Geopolitical and trade risks can force abrupt supplier changes, disrupt compliance with data sovereignty laws, or expose organisations to regulatory penalties. Public exposure of a supply chain compromise—especially one involving foreign dependencies or hardware backdoors—can erode public trust and confidence.

4. Strategic Dependency Risks:

Supplier concentration and foreign jurisdictional leverage can create single points of failure, undermining business continuity and strategic autonomy. Organisations that fail to diversify their supplier base or map their dependencies risk systemic outages from events entirely outside their control.

5. Escalating Cost of Remediation:

Responding to supply chain incidents - especially those involving compromised software updates or hardware - often requires costly forensic investigations, mass patching or replacement programmes, and legal or regulatory settlements.

Conclusion

The supply chain cyber risks of 2025 demand a fundamental shift in how organisations approach third-party risk management.

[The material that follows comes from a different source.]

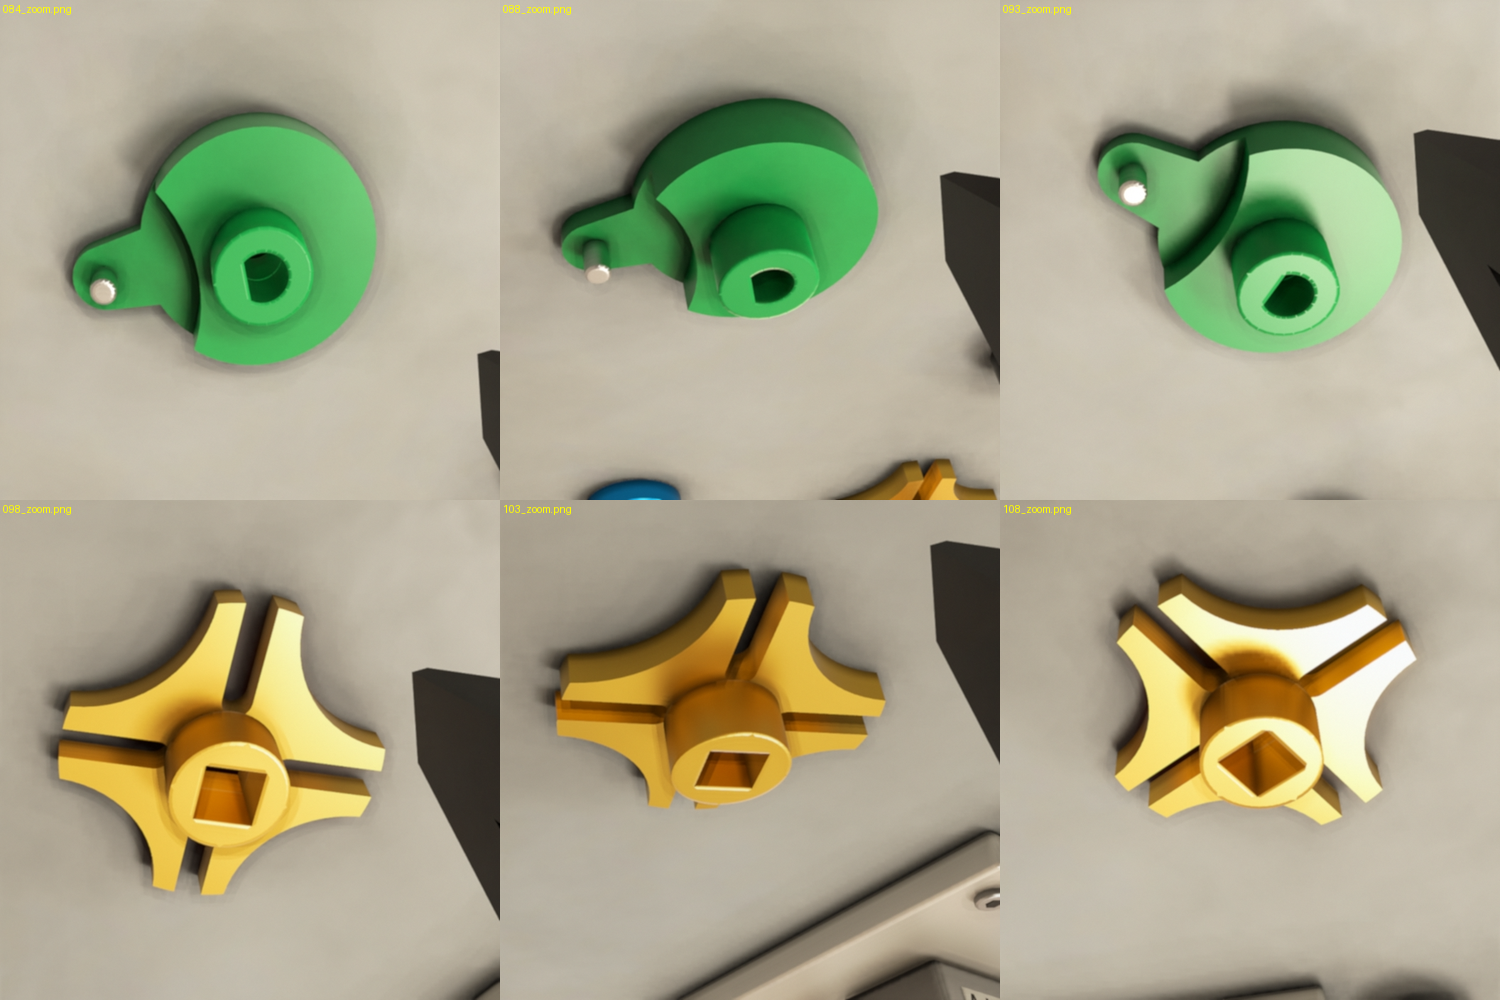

Board-level oversight must move beyond focusing on compliance to empower security teams to embrace continuous, intelligence-driven monitoring of supplier environments, with a focus on the risks that suppliers themselves face. This includes demanding transparency into CI/CD security, open source dependency management, and physical infrastructure integrity, as well as scenario planning for geopolitical shocks and supplier failures.

Operational resilience in this environment is not a static achievement but an ongoing process of adaptation, diversification, and vigilance. The organisations that succeed will be those that treat their supply chain not as a black box, but as a living system - one whose security is only as strong as its most vulnerable link.